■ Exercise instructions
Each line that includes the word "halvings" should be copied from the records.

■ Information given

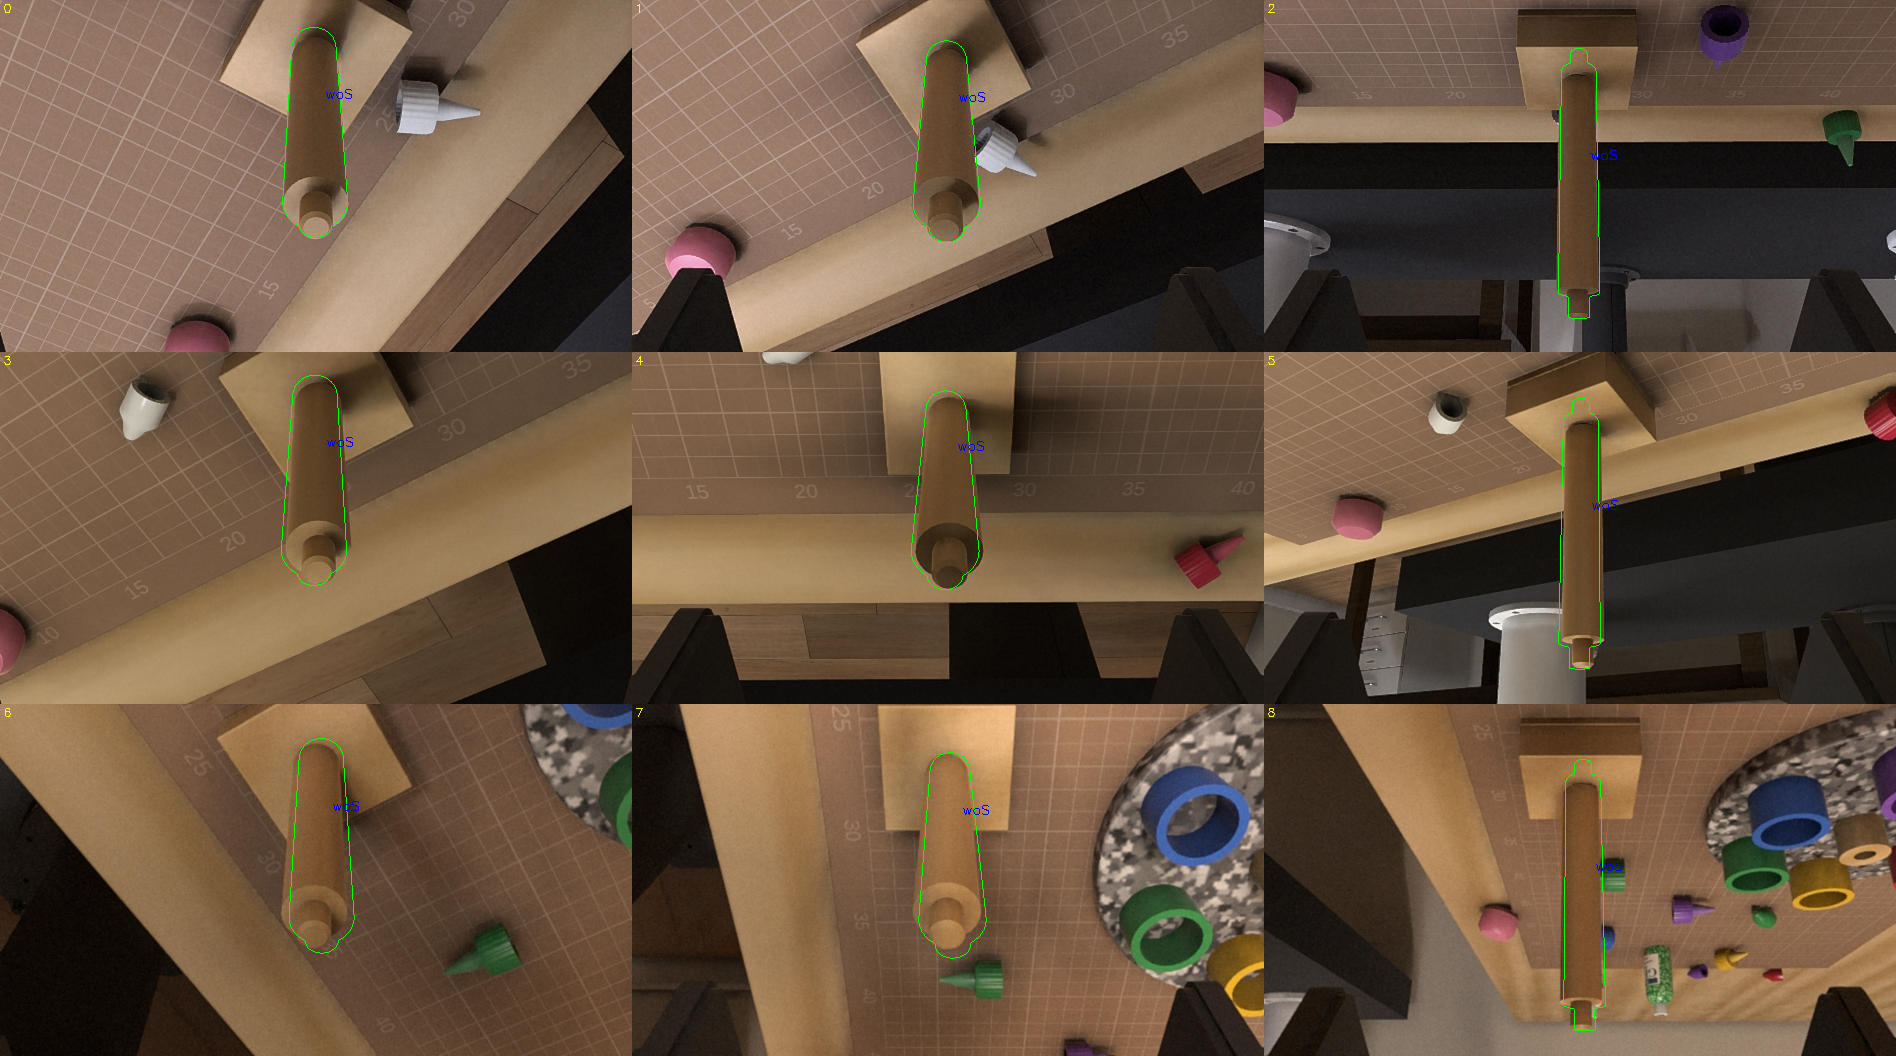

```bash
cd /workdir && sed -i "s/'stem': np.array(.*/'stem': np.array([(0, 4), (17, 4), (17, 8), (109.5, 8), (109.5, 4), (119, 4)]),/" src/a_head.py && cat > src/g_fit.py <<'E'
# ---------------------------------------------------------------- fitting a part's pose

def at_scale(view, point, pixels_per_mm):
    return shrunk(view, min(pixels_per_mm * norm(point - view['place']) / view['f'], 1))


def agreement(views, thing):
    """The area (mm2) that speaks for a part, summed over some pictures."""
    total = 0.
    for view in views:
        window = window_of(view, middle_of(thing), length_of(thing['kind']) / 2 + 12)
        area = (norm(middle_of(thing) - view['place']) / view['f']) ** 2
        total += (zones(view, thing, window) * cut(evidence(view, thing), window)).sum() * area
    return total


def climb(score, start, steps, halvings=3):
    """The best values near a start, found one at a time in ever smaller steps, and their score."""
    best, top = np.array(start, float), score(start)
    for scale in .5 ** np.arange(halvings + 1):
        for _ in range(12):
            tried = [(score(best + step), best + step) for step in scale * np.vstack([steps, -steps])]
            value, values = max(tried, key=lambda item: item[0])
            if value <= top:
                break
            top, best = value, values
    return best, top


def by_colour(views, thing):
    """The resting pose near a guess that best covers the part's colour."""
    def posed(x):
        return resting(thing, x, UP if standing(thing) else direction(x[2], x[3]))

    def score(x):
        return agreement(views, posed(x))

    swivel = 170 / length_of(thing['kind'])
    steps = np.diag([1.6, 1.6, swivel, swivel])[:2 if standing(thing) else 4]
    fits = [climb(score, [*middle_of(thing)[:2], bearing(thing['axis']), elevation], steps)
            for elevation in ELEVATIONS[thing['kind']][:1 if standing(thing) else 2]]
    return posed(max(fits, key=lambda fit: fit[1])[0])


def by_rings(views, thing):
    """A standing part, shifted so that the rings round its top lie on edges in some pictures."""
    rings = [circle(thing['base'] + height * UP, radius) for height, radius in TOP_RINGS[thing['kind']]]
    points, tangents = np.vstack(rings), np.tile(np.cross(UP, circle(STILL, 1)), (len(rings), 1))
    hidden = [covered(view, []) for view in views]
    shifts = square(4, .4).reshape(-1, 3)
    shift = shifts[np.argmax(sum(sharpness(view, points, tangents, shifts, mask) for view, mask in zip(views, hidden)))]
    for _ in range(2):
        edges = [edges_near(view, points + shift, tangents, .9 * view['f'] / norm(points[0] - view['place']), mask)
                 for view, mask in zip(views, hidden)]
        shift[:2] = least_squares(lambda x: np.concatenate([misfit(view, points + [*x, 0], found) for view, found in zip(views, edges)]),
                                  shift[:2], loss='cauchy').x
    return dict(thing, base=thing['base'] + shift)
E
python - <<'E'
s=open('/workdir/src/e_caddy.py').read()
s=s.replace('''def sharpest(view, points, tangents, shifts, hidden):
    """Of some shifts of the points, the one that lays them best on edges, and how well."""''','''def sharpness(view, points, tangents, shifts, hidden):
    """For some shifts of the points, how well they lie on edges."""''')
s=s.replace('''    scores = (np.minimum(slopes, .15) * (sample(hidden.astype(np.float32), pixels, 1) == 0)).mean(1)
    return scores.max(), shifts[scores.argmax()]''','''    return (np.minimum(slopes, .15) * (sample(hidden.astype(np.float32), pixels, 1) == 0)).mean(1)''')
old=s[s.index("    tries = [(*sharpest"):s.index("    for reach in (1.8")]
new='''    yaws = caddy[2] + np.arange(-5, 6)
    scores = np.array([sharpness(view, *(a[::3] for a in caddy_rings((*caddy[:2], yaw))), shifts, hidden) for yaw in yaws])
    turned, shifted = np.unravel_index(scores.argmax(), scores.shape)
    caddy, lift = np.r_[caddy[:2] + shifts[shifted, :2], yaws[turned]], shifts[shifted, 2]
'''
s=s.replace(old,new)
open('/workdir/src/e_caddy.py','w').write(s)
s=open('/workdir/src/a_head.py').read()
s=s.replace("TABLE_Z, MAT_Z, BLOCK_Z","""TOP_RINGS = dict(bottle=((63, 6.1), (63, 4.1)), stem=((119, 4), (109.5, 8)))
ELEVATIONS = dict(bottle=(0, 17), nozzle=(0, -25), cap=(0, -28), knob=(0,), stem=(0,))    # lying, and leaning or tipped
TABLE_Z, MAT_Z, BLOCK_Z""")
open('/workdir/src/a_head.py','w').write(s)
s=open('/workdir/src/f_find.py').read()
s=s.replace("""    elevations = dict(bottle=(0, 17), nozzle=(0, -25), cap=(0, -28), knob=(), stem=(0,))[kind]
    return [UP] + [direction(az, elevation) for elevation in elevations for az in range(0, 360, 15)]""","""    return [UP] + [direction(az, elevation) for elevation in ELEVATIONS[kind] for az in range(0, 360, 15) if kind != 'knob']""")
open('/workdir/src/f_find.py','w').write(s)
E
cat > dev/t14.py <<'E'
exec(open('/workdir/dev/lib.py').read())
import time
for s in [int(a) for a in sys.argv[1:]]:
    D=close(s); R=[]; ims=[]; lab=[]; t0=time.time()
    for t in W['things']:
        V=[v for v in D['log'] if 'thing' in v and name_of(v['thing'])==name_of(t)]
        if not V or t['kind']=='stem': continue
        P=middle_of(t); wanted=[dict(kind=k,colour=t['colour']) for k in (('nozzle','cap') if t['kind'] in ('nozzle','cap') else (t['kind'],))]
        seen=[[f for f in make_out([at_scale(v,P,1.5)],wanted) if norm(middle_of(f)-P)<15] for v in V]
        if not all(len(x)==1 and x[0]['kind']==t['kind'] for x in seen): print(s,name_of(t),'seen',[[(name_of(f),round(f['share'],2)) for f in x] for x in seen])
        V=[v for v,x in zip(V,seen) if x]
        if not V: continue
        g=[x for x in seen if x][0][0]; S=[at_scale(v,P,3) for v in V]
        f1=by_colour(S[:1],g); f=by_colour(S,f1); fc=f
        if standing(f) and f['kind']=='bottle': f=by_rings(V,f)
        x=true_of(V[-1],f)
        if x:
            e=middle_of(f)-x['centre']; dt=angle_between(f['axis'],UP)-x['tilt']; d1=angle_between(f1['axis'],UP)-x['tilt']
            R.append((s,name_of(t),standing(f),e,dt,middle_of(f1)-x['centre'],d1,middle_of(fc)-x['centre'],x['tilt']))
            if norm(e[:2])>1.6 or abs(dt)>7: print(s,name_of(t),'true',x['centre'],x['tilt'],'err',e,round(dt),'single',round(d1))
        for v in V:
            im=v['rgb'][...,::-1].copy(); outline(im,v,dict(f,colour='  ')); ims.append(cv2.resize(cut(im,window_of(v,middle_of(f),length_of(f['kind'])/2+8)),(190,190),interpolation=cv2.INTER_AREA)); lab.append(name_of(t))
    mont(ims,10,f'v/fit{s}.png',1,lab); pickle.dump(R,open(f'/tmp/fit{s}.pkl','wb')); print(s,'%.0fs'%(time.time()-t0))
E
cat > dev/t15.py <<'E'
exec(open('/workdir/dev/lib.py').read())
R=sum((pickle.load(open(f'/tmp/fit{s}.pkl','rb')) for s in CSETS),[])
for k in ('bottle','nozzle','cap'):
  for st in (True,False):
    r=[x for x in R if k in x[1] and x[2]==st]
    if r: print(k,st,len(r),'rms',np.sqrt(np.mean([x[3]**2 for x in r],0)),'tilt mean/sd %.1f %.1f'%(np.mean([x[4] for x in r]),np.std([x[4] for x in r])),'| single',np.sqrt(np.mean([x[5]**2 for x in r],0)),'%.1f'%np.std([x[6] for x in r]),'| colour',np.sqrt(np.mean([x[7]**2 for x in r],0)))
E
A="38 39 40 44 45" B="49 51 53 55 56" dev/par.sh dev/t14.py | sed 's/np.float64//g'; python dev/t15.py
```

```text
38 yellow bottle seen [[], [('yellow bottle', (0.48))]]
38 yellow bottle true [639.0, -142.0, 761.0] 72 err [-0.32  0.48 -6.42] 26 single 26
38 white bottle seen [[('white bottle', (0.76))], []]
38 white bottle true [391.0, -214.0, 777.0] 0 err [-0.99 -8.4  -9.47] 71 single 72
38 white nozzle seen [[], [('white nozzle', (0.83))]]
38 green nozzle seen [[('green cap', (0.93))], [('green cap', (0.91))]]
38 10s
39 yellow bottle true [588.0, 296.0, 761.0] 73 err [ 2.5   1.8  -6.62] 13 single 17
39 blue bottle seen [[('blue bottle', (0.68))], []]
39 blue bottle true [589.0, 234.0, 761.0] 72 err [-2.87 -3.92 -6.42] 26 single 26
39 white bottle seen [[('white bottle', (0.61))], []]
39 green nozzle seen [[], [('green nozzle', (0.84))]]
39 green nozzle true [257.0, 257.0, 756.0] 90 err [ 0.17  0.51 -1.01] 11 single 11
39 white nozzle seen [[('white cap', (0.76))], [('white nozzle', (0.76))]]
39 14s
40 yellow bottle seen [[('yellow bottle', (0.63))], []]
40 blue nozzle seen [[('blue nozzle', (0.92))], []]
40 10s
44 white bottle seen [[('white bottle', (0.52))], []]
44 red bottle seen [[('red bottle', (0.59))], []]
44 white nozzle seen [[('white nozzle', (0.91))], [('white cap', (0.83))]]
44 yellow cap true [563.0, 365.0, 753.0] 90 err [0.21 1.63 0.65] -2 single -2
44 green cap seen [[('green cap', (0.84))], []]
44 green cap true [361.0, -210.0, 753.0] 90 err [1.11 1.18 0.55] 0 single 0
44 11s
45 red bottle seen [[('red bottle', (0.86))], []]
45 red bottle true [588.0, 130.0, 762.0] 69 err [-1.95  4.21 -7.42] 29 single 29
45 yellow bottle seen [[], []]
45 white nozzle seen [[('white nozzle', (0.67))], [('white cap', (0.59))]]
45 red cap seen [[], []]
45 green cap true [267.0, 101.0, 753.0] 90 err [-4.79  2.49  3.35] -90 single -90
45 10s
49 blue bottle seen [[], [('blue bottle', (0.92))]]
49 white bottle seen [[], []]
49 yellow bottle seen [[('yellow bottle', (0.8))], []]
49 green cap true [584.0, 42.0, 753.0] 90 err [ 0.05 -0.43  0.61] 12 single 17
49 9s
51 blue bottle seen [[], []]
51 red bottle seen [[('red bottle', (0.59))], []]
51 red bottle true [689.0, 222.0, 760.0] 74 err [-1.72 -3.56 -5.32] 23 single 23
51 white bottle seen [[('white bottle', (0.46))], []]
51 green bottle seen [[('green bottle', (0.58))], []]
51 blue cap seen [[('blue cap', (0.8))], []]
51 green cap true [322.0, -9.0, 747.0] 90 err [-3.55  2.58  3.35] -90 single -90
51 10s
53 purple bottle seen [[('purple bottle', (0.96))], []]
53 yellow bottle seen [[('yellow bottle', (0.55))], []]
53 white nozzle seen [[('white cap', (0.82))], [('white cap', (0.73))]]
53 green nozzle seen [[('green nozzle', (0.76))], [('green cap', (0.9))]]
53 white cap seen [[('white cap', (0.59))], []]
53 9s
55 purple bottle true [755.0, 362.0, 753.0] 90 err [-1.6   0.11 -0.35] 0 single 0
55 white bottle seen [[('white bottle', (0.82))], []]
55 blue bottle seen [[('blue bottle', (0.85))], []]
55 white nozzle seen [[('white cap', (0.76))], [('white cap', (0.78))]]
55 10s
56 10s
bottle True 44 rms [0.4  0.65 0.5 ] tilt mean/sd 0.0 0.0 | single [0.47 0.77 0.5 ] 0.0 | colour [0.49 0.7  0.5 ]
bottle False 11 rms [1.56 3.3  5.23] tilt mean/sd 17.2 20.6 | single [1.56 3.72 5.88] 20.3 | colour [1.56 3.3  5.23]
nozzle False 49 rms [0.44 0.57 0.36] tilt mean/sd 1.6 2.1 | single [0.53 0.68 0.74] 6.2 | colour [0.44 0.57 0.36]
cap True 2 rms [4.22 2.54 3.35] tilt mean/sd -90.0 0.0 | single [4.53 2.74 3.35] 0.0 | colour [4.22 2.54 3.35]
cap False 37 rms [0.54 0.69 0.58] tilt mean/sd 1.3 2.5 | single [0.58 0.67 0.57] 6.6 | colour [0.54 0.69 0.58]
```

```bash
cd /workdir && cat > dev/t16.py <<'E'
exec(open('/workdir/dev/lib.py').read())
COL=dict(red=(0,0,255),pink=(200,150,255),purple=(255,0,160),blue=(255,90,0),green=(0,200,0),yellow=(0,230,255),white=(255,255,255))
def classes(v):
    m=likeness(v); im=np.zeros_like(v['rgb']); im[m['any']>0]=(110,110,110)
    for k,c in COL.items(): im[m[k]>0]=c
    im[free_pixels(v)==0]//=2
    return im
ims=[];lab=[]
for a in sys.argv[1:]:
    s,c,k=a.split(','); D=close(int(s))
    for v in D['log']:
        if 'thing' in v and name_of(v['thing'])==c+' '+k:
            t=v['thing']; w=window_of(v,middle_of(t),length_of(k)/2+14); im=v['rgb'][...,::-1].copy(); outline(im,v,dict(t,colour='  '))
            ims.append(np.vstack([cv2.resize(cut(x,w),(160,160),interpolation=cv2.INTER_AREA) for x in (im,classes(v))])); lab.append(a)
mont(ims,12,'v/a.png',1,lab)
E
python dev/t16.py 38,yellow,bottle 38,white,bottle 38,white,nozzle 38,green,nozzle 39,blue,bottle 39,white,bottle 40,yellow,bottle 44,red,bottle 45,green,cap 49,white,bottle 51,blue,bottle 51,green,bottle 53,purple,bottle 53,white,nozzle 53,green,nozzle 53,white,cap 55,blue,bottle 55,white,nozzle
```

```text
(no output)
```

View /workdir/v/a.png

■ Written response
def climb(score, start, steps, halvings=3):
    for scale in .5 ** np.arange(halvings + 1):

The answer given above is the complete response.